Dewan Pengurus Parimanta periode 2009-2010 memiliki beberapa divisi, yaitu :

Divisi Gunung Hutan
Setiap anggota Parimanta wajib mempunyai kemampuan dasar dalam hal hutan dan gunung, oleh karena itu tugas Divisi Gunung Hutan selain mengadakan perjalanan juga memberikan pendidikan dan pelatihan mengenai keahlian yang berhubungan dengan kegiatan lapangan, khususnya penjelajahan hutan dan gunung.
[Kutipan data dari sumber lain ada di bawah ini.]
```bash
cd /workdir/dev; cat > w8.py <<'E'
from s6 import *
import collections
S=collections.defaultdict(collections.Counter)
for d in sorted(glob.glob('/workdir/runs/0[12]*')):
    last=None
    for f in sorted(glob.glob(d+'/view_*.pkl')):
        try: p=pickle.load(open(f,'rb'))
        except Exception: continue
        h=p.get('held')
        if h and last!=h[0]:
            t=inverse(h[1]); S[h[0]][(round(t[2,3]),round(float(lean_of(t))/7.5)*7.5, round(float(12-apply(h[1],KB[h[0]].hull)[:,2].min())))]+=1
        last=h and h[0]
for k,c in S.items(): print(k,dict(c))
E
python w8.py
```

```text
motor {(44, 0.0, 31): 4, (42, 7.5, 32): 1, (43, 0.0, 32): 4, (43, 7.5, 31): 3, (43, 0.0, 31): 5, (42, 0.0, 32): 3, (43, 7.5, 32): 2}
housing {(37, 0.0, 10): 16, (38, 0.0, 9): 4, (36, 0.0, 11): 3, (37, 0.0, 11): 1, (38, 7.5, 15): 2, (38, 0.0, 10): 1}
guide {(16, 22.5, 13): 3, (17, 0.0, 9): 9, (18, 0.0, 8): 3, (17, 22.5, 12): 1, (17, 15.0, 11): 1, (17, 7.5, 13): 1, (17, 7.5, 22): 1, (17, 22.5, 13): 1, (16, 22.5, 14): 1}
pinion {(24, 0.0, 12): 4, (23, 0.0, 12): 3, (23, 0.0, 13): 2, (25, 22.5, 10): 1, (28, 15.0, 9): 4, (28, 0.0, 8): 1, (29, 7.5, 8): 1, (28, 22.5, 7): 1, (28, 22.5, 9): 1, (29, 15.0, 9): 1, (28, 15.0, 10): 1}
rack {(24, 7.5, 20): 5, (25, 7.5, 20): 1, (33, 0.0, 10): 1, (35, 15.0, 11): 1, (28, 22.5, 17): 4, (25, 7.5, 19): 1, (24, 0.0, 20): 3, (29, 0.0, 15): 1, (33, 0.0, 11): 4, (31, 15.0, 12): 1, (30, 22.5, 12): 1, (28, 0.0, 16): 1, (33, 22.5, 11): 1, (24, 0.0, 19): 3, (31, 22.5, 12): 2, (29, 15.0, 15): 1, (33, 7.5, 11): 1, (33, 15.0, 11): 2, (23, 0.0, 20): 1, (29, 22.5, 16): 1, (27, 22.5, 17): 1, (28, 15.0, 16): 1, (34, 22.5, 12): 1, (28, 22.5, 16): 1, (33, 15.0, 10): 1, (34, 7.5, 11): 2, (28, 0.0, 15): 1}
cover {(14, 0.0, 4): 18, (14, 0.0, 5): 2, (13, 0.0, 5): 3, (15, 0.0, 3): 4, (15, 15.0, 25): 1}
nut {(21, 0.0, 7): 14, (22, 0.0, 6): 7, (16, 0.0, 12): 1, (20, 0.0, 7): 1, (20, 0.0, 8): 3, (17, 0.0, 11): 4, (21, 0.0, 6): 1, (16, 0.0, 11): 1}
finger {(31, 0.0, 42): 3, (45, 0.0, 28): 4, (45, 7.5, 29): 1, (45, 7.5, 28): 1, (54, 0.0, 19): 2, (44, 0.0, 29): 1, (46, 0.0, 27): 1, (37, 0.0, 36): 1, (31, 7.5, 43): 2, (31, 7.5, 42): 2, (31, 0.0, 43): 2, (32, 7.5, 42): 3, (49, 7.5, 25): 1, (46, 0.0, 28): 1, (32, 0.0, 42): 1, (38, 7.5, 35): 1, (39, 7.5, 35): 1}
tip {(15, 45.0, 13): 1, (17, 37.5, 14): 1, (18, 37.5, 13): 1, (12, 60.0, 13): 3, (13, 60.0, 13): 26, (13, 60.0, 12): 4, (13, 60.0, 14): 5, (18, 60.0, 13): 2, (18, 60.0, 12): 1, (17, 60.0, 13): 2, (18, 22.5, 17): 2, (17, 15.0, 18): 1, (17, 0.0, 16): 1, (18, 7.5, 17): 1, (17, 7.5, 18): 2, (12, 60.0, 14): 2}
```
Tujuan divisi ini adalah untuk memperluas wawasan dan menambah pengetahuan serta keterampilan untuk hidup di alam bebas, serta sebagai sarana bagi para anggota untuk melatih diri, menyalurkan hobi, dan bentuk kecintaan terhadap alam. Dalam divisi ini, kita diajarkan tentang navigasi (termasuk didalamnya peta, kompas), ESAR (Evacuation Search and Rescue), survival (teknik bertahan hidup di alam bebas) dan manejemen perjalanan dari tahap persiapan sampai keberangkatan, sehingga perjalanan yang dilakukan bisa dijalani dengan lebih efektif & efisien serta dapat menghindari bahaya yang ditimbulkan dari petualangan yang akan dilakukan dalam ruang lingkup hutan dan gunung.

Divisi Rawa Laut
Dalam divisi rawa laut hal-hal yang diajarkan tidak jauh beda dengan divisi hutan gunung dari mulai navigasi, ESAR, survival, dan menejemen perjalanan, yang membedakan adalah tempat dan pendalaman dalam mempelajari ilmu tentang rawa laut. Hal ini dipersiapkan untuk lebih memudahkan pengaplikasian ilmu dari perkuliahan (Perikanan dan Ilmu Kelautan) di lapangan.

Divisi Ekspedisi
Divisi ekspedisi atau perjalanan penyelidikan ilmiah dibentuk sebagai wadah mengaplikasikan pendidikan yang telah didapatkan tentang hutan, gunung dan rawa laut. Bertujuan untuk memberikan informasi lebih, tentang hutan, gunung dan rawa laut serta mengenai wilayah konservasi khususnya yang berkaitan dengan dunia perikanan dan ilmu kelautan.

Divisi Informasi dan Komunikasi
Memberikan berbagai macam informasi baik dalam bentuk artikel ataupun buletin mengenai kegiatan parimanta maupun berita-berita yang diperoleh, agar dapat tersampaikan pada khalayak luas.